How do you work with technology? Is it something you’re used to working with? How does it fit in - visually – with your approach to the set and dramatic dynamics?

The technological aspect of the show is Jean Lambert-wild’s realm. As technology is part of our everyday lives, there’s not reason for it not be part of theatre. The only problem of technology on stage is that it needs to be more powerful than the actors in order not to look silly, fake or superfluous. It is also - and that’s an essential point - highly time-consuming.
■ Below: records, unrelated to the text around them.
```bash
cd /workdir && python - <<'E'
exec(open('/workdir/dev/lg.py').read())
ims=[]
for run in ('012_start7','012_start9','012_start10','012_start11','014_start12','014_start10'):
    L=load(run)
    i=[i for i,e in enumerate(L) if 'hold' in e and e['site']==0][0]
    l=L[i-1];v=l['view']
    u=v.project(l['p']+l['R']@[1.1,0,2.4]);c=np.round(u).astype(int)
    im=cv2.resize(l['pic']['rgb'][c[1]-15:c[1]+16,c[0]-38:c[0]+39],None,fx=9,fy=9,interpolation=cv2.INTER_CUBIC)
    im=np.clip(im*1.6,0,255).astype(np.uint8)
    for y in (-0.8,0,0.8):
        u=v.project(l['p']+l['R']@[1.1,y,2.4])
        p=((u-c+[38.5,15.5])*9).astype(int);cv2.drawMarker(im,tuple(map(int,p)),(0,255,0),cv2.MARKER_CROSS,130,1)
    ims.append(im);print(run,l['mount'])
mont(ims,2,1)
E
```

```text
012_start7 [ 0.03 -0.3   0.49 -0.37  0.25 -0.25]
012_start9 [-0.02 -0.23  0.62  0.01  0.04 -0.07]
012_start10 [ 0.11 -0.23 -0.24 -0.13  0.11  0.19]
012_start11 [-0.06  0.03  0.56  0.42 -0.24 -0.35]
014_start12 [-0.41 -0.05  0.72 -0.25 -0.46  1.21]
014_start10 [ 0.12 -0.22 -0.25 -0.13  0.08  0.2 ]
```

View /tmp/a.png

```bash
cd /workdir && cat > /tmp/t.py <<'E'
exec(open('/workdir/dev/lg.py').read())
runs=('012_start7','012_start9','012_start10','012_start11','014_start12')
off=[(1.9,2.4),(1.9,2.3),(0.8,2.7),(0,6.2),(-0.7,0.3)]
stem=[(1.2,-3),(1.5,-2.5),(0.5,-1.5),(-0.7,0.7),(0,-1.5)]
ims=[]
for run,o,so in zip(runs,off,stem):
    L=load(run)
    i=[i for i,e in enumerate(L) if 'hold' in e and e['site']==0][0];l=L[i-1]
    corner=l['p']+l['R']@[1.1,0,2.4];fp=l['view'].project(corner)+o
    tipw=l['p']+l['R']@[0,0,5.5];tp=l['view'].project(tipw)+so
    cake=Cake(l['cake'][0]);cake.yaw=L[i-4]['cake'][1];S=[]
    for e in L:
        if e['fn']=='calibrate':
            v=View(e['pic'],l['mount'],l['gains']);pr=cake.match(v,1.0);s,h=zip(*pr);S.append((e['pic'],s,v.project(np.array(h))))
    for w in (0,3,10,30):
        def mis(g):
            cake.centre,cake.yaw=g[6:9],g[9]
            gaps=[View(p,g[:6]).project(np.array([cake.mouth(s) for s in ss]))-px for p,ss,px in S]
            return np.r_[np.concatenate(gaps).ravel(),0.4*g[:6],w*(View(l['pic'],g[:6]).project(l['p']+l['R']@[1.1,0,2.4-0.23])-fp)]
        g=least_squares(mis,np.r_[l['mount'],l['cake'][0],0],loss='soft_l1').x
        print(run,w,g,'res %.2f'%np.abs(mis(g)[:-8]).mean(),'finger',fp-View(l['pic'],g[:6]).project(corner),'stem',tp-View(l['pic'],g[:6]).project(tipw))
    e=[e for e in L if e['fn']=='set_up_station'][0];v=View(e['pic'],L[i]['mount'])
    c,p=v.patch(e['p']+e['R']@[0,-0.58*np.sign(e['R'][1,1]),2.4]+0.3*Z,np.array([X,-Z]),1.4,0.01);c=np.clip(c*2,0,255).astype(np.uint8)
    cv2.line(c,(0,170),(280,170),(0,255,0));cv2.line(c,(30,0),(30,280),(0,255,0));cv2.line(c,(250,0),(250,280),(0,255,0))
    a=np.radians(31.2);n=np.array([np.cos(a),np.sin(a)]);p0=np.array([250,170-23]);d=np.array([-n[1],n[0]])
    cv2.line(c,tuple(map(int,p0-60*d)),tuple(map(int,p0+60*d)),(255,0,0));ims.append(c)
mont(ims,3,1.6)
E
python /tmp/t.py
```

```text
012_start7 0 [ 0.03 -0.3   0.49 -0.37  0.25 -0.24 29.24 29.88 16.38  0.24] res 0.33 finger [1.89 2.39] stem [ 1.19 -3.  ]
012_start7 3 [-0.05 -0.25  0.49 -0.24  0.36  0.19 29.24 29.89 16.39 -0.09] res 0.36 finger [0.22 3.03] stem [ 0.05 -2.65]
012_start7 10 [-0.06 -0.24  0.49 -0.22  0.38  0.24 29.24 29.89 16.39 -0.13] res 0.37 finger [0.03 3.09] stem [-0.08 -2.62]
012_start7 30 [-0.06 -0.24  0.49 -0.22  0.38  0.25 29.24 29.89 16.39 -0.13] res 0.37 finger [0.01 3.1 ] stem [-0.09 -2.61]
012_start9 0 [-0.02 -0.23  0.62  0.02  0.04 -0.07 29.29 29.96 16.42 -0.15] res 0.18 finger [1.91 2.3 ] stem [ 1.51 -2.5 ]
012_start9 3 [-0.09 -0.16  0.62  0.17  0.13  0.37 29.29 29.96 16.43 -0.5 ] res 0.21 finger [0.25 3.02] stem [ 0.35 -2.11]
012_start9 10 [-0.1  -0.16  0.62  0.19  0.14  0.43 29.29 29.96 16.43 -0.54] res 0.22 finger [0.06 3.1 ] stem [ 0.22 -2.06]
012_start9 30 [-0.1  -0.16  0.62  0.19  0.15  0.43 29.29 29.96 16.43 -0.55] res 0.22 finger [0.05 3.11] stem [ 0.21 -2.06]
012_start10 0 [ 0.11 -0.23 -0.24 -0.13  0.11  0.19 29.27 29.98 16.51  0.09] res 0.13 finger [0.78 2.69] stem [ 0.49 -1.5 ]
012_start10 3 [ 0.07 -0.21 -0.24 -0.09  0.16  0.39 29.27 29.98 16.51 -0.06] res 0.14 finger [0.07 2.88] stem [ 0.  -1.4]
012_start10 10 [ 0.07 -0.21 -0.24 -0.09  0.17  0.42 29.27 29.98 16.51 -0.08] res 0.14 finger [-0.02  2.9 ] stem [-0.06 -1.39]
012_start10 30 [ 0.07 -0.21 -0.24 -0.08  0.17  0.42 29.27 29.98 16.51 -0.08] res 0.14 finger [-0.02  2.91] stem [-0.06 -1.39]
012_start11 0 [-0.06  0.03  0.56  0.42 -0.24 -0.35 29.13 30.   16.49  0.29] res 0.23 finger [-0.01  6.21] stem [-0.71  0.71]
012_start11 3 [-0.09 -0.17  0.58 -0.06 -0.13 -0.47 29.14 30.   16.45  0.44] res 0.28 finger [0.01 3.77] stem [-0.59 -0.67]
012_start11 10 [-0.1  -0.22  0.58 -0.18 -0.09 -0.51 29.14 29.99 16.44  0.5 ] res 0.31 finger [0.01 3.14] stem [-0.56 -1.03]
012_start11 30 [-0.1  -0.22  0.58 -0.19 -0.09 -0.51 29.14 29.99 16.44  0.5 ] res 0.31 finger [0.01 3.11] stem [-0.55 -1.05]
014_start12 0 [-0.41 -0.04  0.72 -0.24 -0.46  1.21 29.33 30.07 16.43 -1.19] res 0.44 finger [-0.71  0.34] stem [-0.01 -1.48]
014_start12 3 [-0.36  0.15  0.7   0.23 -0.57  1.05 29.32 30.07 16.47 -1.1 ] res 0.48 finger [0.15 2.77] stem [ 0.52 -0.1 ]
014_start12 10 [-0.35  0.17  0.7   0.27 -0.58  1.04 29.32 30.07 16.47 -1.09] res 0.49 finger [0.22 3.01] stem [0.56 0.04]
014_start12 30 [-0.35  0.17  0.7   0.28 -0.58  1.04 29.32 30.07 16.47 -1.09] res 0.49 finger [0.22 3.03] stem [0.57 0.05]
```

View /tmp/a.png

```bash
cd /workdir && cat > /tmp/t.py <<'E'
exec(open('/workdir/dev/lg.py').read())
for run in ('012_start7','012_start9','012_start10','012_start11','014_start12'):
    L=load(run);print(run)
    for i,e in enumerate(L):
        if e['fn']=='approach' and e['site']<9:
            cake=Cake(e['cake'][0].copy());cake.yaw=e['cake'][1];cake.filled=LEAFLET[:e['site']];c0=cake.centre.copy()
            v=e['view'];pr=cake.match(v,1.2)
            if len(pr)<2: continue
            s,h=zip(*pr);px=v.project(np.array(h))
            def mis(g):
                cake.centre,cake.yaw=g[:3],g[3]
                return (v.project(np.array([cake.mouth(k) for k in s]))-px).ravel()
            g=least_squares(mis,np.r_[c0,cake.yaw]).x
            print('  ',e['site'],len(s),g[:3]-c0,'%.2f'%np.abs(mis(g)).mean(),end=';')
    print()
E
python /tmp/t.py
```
It is fundamental to take in account the time and space it requires during rehearsals in order not to get completely lost.

Jean Lambert-wild’s use of technology introduces a kind of strangeness and adds a surprising archaic dimension to the performance. It’s a real theatrical technology rather than a mere addition of machines. This is actually the reason we spend so much time fine-tuning it. This version of Richard III explores the idea of a funfair– a funfair being a place where anything is possible – and in this vision, our technological  ghosts are inherent parts of the festive machinery that combines the fake, garish, imaginary and elegant aspects of clowns.

How do you apprehend the collaborative principle governing all of Jean Lambert-wild’s projects? In your opinion, what are the main aspects of this collaborative principle, and is it a format you are used to?

The important aspect is that a theatrical show is a collaborative enterprise. Even when staging a show on one’s own, one experiments with this. I find it much more interesting to tackle a problem as a group, and I don’t necessarily mean a collective. Science works through such methods, and theatre shares this approach in the sense that it poses theoretical assumptions to be verified on set. I find the collaborative approach (as I’ve experienced it with Jean and his team) much richer than one favouring a solitary demiurge, which forged the stage director tradition in the past century.

 

Interview by Eugénie Pastor, avril 2015.